Correlación de Spearman

Hipótesis:

H0: No hay correlación entre las variables. H1: Hay correlación entre las variables.

# Generar datos
set.seed(123)
x <- rnorm(100)
y <- 2*x + rnorm(100)

# Correlación de Spearman
cor.test(x, y, method = "spearman")
## 
##  Spearman's rank correlation rho
## 
## data:  x and y
## S = 24136, p-value < 2.2e-16
## alternative hypothesis: true rho is not equal to 0
## sample estimates:
##       rho 
## 0.8551695

Test de Fisher

Hipótesis:

H0: Las variables son independientes. H1: Las variables no son independientes.

# Generar datos
set.seed(123)
data <- matrix(c(1, 2, 3, 4), nrow = 2)

# Prueba de Fisher
fisher.test(data)
## 
##  Fisher's Exact Test for Count Data
## 
## data:  data
## p-value = 1
## alternative hypothesis: true odds ratio is not equal to 1
## 95 percent confidence interval:
##   0.008512238 20.296715040
## sample estimates:
## odds ratio 
##   0.693793

Homegeneidad de los datos

leveneTest(value ~ group, data = data)

La salida de la prueba de Levene te dirá si las varianzas entre los grupos son iguales.

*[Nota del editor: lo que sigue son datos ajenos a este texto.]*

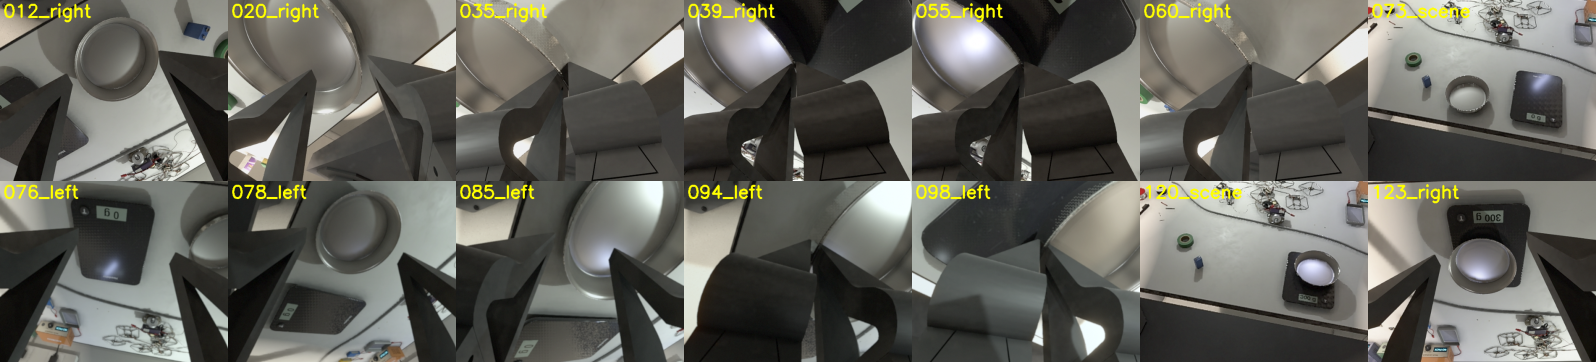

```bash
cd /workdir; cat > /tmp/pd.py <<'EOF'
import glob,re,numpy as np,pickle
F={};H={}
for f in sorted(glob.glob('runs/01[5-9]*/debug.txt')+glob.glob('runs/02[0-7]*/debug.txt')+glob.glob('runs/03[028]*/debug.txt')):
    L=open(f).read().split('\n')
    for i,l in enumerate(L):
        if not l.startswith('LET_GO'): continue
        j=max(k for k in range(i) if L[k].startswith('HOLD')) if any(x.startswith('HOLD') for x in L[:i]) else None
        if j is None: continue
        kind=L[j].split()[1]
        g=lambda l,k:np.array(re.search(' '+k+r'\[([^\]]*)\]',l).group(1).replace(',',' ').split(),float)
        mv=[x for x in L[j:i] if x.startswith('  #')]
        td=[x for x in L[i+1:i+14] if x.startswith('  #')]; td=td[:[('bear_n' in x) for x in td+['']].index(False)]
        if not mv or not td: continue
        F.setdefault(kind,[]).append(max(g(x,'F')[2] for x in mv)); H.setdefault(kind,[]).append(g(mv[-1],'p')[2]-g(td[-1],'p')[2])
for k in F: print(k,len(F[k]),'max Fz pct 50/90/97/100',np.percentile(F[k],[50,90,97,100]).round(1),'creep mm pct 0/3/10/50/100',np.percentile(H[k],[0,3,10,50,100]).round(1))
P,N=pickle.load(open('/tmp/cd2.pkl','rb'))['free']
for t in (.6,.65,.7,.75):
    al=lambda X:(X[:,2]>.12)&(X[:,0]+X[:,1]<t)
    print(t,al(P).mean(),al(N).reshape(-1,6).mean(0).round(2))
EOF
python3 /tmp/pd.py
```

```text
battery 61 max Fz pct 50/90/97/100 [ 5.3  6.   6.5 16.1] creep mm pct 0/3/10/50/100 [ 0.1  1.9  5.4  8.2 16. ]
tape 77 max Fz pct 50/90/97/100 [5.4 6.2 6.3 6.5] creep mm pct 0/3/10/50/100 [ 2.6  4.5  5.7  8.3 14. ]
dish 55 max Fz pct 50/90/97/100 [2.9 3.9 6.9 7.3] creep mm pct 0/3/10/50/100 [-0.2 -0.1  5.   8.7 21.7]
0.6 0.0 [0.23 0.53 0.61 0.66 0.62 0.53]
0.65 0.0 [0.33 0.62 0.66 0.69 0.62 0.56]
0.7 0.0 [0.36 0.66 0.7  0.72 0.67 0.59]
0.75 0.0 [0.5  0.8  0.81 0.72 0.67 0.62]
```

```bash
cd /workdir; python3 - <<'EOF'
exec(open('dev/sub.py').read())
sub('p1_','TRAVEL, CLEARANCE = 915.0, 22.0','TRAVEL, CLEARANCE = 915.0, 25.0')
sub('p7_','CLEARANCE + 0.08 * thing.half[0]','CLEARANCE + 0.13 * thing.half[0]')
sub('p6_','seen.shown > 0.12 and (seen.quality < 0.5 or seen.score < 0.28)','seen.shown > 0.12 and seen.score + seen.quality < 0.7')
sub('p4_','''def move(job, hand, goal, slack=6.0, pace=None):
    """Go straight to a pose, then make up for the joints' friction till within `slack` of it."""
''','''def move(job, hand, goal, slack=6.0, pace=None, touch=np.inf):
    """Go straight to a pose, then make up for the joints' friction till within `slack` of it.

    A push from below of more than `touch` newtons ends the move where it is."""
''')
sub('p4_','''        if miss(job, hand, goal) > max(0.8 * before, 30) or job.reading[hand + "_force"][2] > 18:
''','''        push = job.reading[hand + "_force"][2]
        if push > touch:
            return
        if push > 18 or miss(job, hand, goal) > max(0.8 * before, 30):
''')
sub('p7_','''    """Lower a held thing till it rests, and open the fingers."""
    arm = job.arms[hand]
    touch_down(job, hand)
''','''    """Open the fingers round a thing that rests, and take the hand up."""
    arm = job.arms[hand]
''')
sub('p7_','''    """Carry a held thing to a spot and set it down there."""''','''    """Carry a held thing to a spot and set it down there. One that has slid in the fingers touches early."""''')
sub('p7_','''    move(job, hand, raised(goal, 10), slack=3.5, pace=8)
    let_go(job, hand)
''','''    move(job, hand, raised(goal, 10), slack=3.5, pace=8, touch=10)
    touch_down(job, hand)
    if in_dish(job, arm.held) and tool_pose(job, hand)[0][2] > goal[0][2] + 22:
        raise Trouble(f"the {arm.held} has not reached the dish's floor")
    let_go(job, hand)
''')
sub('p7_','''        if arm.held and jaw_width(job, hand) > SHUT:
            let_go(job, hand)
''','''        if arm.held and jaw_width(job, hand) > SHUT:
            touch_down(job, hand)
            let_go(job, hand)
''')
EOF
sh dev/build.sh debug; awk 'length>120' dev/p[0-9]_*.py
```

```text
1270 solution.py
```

Si el valor p es mayor que 0.05, no se rechaza la hipótesis nula de homogeneidad de varianzas.

bartlett.test(value ~ group, data = data) La salida de la prueba de Bartlett te dirá si las varianzas entre los grupos son iguales. Si el valor p es mayor que 0.05, no se rechaza la hipótesis nula de homogeneidad de varianzas.